Tags: #Ciencia Ficción

Los hijos de los Jedi (14 page)

—Pero sigue habiendo rumores —dijo Leia.

El rostro simiesco oscurecido por las gruesas cejas volvió a sonreírle.

—Excelencia, toda su belleza no impide que Plawal sea un lugar muy aburrido —dijo—. La biblioteca central, los archivos municipales y todos los servicios de la ciudad alquilan espacio al sistema de ordenadores que Brathflen Imperial/República y Kuat instalaron hace doce años en una operación conjunta donde las tres empresas combinaron sus recursos, y el resultado es que no queda mucha capacidad disponible para nuevas distracciones. Los que no tienen familias que puedan mantenerles distraídos sólo cuentan con el trabajo en las conserveras o en las plantas de empaquetamiento de la seda, y con los bares del Callejón del Espaciopuerto. Es muy natural que les guste pensar que hay criptas secretas escondidas debajo de las únicas ruinas existentes en el pueblo que no están siendo utilizadas como cimientos de las viviendas prefabricadas Sorosub, que no pueden ser más normales y prosaicas. Todos necesitamos hacer algo para entretenernos, ¿verdad?

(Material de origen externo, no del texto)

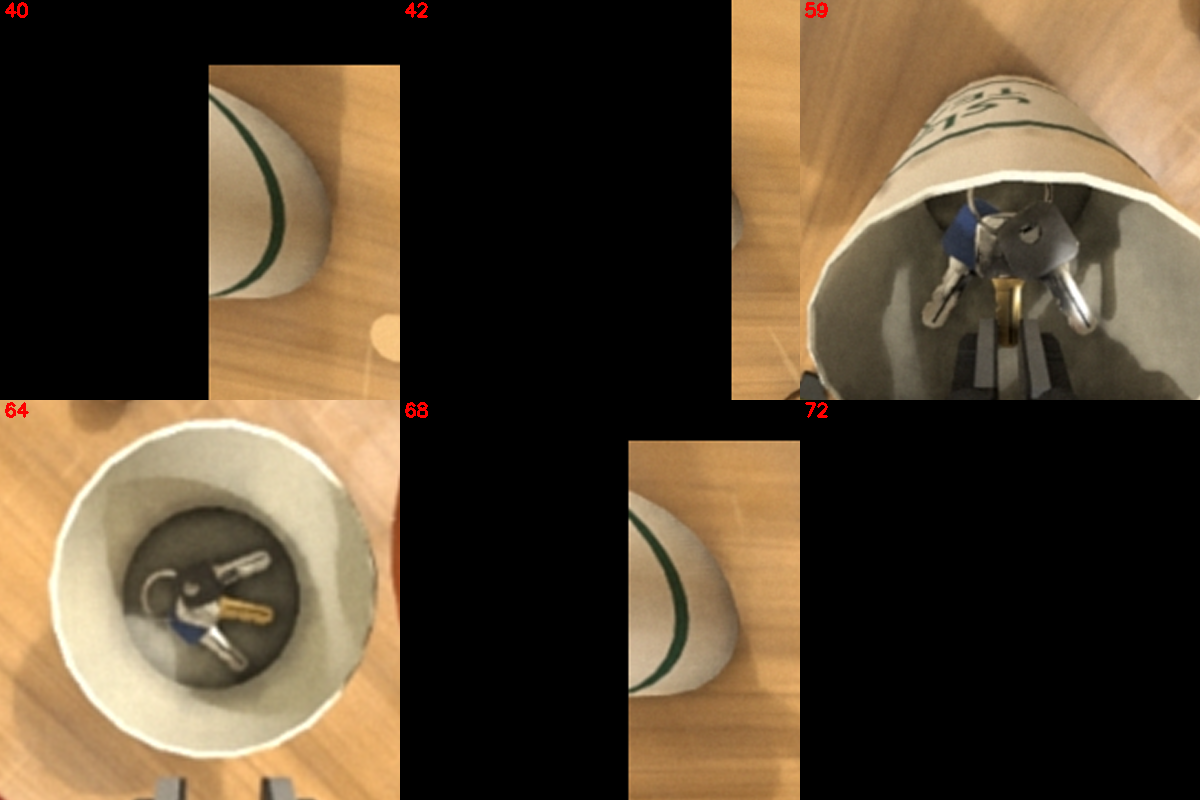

Volvió a señalar lo que le rodeaba, y las brisas cargadas de una humedad que las volvía casi pegajosas agitaron el sedoso pelaje blanco de sus largos brazos.

—Pueden quedarse y buscar por todas partes, si así lo desean —siguió diciendo—. Les advierto que este lugar ha sido recorrido por mucha gente que empleó sensores de todas las clases imaginables. Los departamentos de investigación de los archivos no estarán disponibles hasta las dieciocho horas, que es cuando las plantas conserveras desconectan sus sistemas por la noche, pero después pueden ir al Centro Municipal y les proporcionaré toda la ayuda que deseen para rebuscar en los archivos.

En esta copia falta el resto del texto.